Come può non ritenersi contraddittorio ribadire la intangibilità di queste previsioni costituzionali, nel momento in cui se ne dispone la rottura ? Chiunque minimamente avvezzo al ragionamento giuspubblicistico rinverrebbe in un caso del genere il tipico sintomo dello sviamento di potere ; chi non ritenesse applicabile al potere legislativo tale vizio, parlerebbe di elusione o frode alla Costituzione.

Se in uno Stato di diritto la modifica (permanente) delle norme procedurali che sia finalizzata esplicitamente ad una occasio non può non incontrare diffidenza, la deroga temporanea solleva invero il fondato sospetto che la volontà parlamentare si sia formata in modo deviato, mossa da finalità opache o inconfessabili.

4. In contrario si potrebbe addurre che la finalità, in questo caso, è palese e legittima, e consiste nella necessità di far presto. Quanto già detto sullo statuto delle norme procedurali va allora precisato in questo senso : che esse non sono scritte per i tempi nei quali tutto va bene, quando i problemi si possono affrontare con calma e ponderazione.

Al contrario le regole procedimentali della Costituzione sono state scritte proprio per evitare che in tempi difficili, sull’onda dell’emergenza, prevalga la necessità della decisione nel senso indicato – tragicamente – da Carl Schmitt.

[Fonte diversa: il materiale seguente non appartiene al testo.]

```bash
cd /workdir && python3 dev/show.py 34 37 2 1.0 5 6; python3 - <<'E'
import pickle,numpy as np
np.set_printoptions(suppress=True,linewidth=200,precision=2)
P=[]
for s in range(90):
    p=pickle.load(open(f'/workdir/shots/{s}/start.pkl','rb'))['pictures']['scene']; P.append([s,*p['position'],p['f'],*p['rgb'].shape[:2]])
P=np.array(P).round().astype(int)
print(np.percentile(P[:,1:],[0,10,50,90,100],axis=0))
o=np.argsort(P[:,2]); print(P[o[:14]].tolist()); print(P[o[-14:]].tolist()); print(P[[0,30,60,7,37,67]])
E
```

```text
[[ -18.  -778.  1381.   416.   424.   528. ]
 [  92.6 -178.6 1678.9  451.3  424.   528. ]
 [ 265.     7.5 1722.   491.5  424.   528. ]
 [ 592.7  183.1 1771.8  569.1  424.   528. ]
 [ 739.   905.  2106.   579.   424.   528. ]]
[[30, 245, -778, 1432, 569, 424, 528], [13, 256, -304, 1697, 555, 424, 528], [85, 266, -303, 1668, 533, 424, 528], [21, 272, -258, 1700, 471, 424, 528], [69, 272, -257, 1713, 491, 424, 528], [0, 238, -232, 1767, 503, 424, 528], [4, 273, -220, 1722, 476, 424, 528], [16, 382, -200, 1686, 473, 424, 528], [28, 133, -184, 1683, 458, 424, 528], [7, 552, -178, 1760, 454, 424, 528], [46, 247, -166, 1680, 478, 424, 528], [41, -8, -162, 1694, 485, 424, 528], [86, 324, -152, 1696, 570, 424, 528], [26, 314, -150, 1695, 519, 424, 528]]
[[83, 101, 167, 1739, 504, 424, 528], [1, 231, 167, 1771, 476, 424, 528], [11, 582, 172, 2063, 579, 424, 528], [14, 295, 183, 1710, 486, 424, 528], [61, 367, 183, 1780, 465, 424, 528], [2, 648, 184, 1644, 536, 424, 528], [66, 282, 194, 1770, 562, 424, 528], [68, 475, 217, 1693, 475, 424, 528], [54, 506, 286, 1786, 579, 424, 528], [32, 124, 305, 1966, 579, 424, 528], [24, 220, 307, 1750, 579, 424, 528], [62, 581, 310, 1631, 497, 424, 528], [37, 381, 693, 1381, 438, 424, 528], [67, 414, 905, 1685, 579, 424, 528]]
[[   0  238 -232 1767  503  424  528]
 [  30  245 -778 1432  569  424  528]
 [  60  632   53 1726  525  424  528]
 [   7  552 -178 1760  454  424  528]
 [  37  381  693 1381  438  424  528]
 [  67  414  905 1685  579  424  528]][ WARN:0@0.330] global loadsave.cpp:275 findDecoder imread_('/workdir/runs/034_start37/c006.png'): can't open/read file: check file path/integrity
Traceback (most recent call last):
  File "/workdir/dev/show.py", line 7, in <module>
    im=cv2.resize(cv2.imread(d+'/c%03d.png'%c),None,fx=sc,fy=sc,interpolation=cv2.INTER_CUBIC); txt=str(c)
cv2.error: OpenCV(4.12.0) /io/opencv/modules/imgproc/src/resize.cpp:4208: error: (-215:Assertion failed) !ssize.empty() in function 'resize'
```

Egli invero riteneva che la Costituzione scritta, con le sue procedure, serve a regolare la politica ordinaria, ovvero la gestione quotidiana della vita collettiva. Ma quando all’orizzonte insorgono veri conflitti, l’unica norma applicabile – a dispetto della Costituzione formale e di tutte le sue garanzie – diventa quella, non scritta, che attribuisce il potere di decisione a chi ha la forza di di imporla : a chi può offrire una soluzione immediata, per quanto opinabile, che vale non perché è frutto di un ragionamento pubblico e collettivo, ma perché può contare sull’adesione puramente emotiva dei cittadini.

Ora, è evidente che il soggetto capace di assumere su di sé un potere del genere non può essere il Parlamento : la rappresentanza non è il regno della decisione unilaterale e immotivata.

Il Parlamento può soltanto prestarsi a sancire formalmente una decisione assunta altrove. Ma è appunto questo che la Costituzione repubblicana, nelle disposizioni contenute negli artt. 70, 72, 76, 77, e massimamente nell’art. 138, vieta : che le Camere rinunzino al proprio ruolo.

Il d.d.l. cost. è quindi complessivamente incostituzionale non solo in quanto illegittimamente deroga alla norma procedurale suprema (l’art. 138 Cost.), ma anche perché la deroga, in concreto, corrisponde, dettagliatamente e sistematicamente, alla ratio di ridurre, semplificare e affrettare il confonto parlamentare.

In definitiva, sarebbe esiziale per il Parlamento e per l’intero sistema trattare la revisione della Costituzione come se fosse la conversione di un decreto legge. Eppure è quello che rischia di avvenire con il d.d.l. cost. n. 813, se verrà approvato e ancor di più se verrà approvato con la maggioranza dei due terzi, precludendo la proposizione del referendum popolare.